O Parlamento vai discutir esta tarde a possibilidade de consultar os portugueses sobre a eutanásia. A proposta de referendo resulta de uma iniciativa popular com mais de 95 mil assinaturas e vai ser votada amanhã.
António Pinheiro Torres, um dos promotores da iniciativa, defende que a realização de uma consulta popular é a única forma de evitar que a Assembleia da República possa “decidir sobre um assunto para o qual não pediu mandato à sociedade portuguesa. 81% dos deputados foram eleitos com programas sem qualquer posição sobre a eutanásia”.
Os defensores do referendo argumentam, desde o início, que a eutanásia não constava dos programas eleitorais dos maiores partidos. Só Bloco de Esquerda, PAN, Iniciativa Liberal e Livre incluíram este tema no programa. Para Pinheiro Torres, só o referendo permite saber “se o Parlamento estaria a ir ou não contra a vontade da maioria do povo português”.
A proposta dificilmente será aprovada perante a oposição à realização de um referendo do PS e dos partidos de esquerda. Pinheiro Torres confessa que vai assistir à votação com “uma grande curiosidade sobre o sentido de voto dos deputados do PS porque há uma tradição referendária”. O ex-deputado do PSD acredita que pode haver votos suficientes vindos da bancada socialista para aprovar a proposta. “Não tenho dúvidas de que existirão muitos deputados do PS que concordam com esta proposta de referendo”.

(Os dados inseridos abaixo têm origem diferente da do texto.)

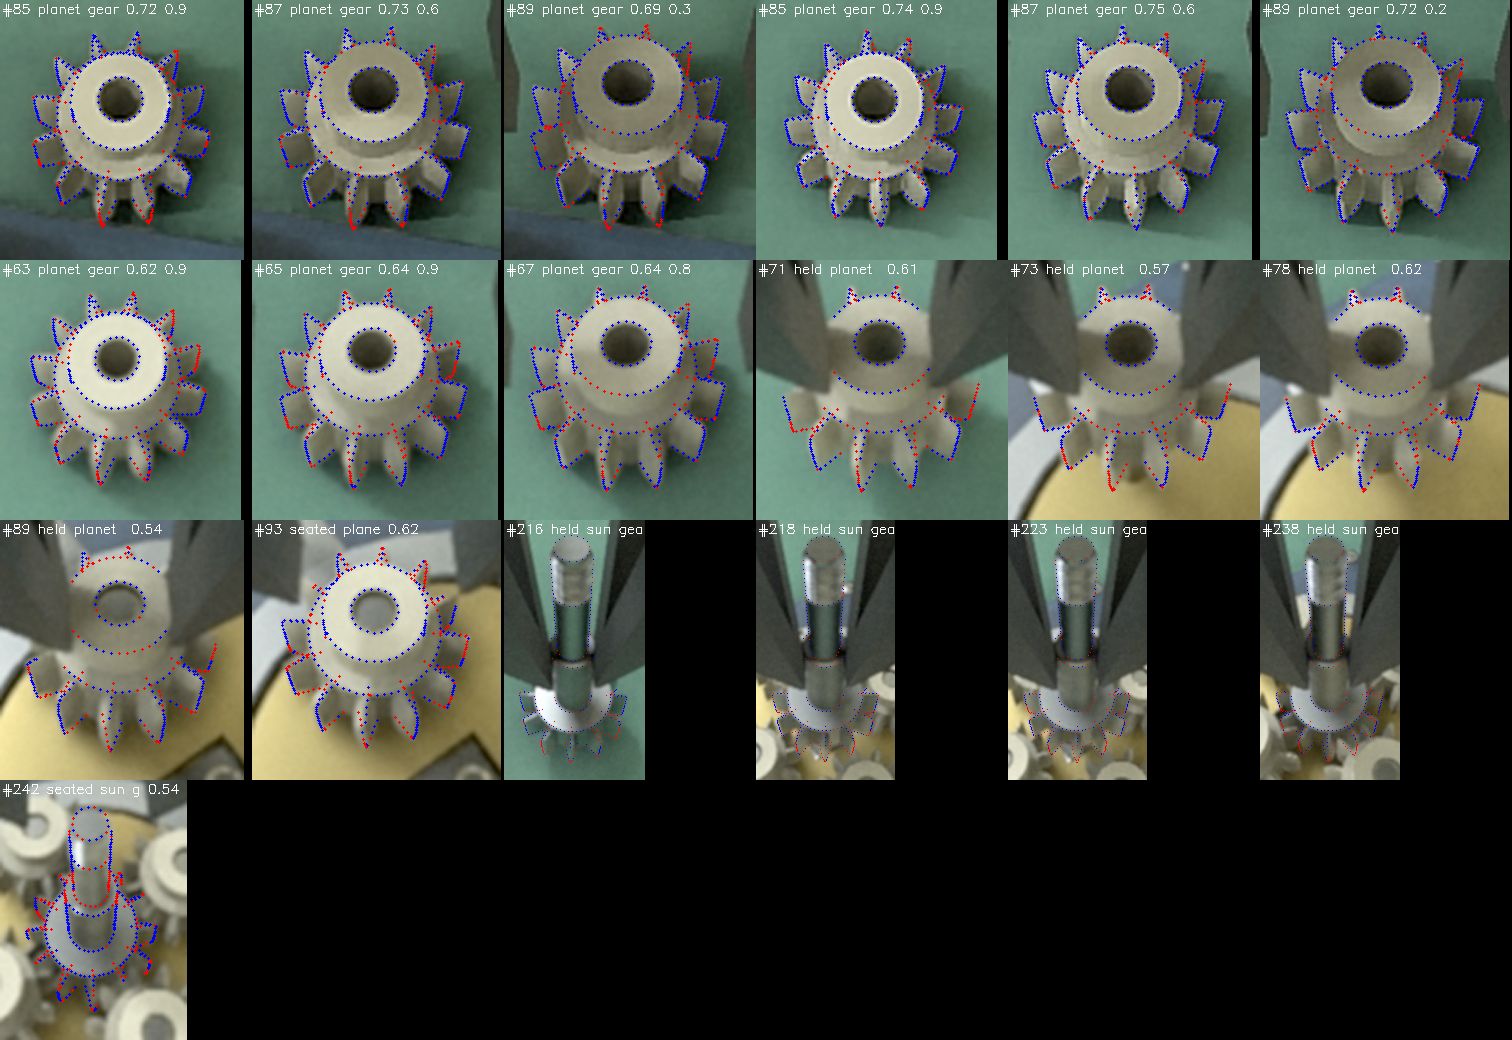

Os deputados socialistas e do PSD vão ter liberdade de voto. A líder parlamentar do PS já assumiu, porém, uma posição contra a realização de uma consulta popular e a expectativa entre os socialistas é que a maioria dos deputados não seja favorável a esta iniciativa.
Esquerda e pan contra
Certos são os votos contra do PCP, PEV, Bloco de Esquerda e PAN. A líder parlamentar do PAN, Inês Sousa Real, considera, em declarações ao i, que esta proposta é “extemporânea”, porque há um processo legislativo em curso. “Não nos parece que matérias de elevada sensibilidade como a vida ou a morte sejam referendáveis”, acrescenta.
Os cinco deputados do CDS e André Ventura, do Chega, vão apoiar a realização de um referendo. Os liberais preferem não antecipar o sentido de voto.
Os passos seguintes
A despenalização da morte assistida foi aprovada, na generalidade, no dia 20 de fevereiro. Foram viabilizados os diplomas do PS, Bloco de Esquerda, PAN, PEV e Iniciativa Liberal.
O projeto de lei dos socialistas prevê a despenalização da morte quando a própria pessoa deseja antecipar a morte “em situação de sofrimento extremo, com lesão definitiva ou doença incurável e fatal”. O pedido pode ser livremente revogado a qualquer momento. Os cinco diplomas aprovados excluem menores de 18 anos e pessoas que sofram de doença mental ou psíquica.
Se a proposta para a realização de um referendo for aprovada é enviada para o Presidente da República que pedirá ao Tribunal Constitucional a fiscalização preventiva da sua constitucionalidade. Marcelo Rebelo de Sousa, se o Constitucional aprovar, tem a última palavra.
Três referendos
A última vez que houve um referendo foi há 13 anos. Os portugueses foram chamados a decidir sobre a despenalização do aborto.
O “sim” venceu com quase 60% dos votos. Uma consulta popular sobre o mesmo assunto já tinha sido realizada em 1998, mas 50,7% dos eleitores respondeu “não”. Nos dois referendos sobre a interrupção voluntária da gravidez a abstenção foi elevada. Mais de 68% na primeira consulta e quase 57% na segunda.
Os portugueses foram também chamados a decidir sobre a regionalização em 1998. Mais de 60% rejeitaram a criação das regiões administrativa. O número de eleitores que não foi votar voltou a ser elevado. Mais de 51% optou por não participar nesta consulta popular.